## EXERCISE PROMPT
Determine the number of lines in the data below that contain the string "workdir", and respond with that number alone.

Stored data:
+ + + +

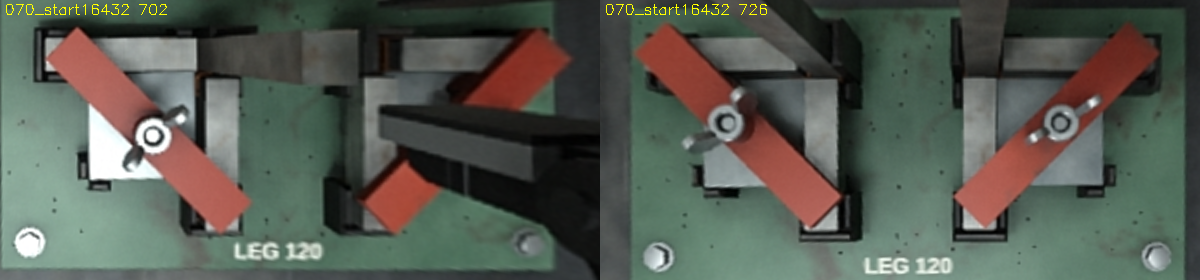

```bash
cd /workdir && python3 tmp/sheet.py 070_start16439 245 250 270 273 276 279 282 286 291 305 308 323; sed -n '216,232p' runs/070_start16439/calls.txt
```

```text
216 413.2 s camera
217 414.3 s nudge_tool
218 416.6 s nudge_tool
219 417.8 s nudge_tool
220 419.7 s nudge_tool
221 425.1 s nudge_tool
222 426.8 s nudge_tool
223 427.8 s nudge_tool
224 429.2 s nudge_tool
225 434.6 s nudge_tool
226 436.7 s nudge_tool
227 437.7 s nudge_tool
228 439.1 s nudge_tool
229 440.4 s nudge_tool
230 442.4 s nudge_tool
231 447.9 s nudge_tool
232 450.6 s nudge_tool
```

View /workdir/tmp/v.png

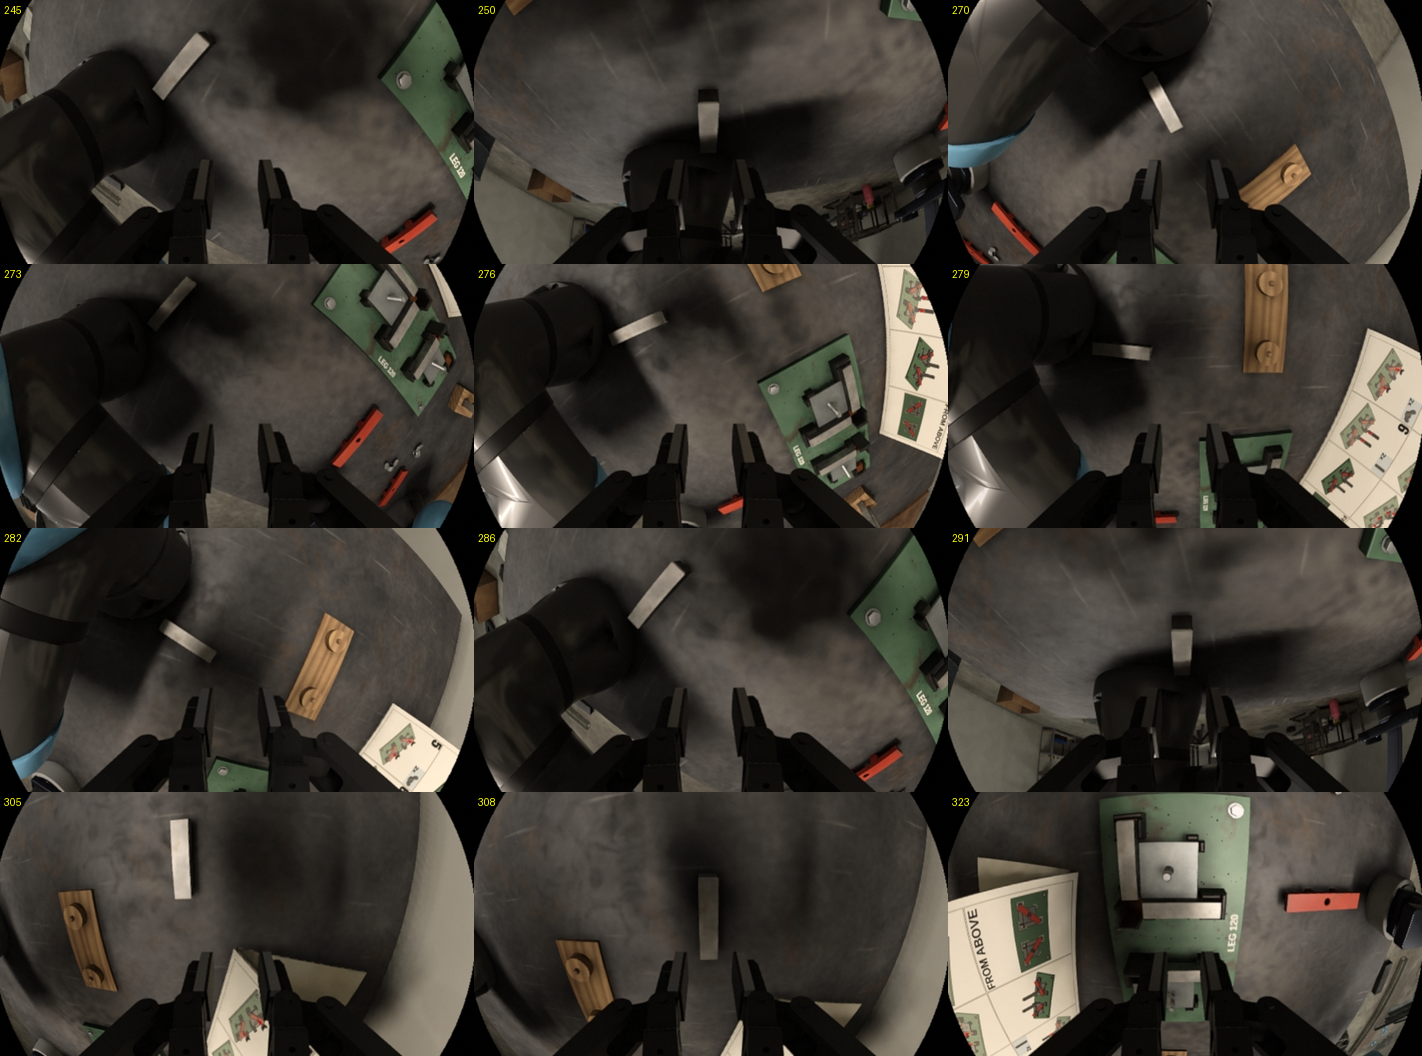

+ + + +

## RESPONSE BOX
2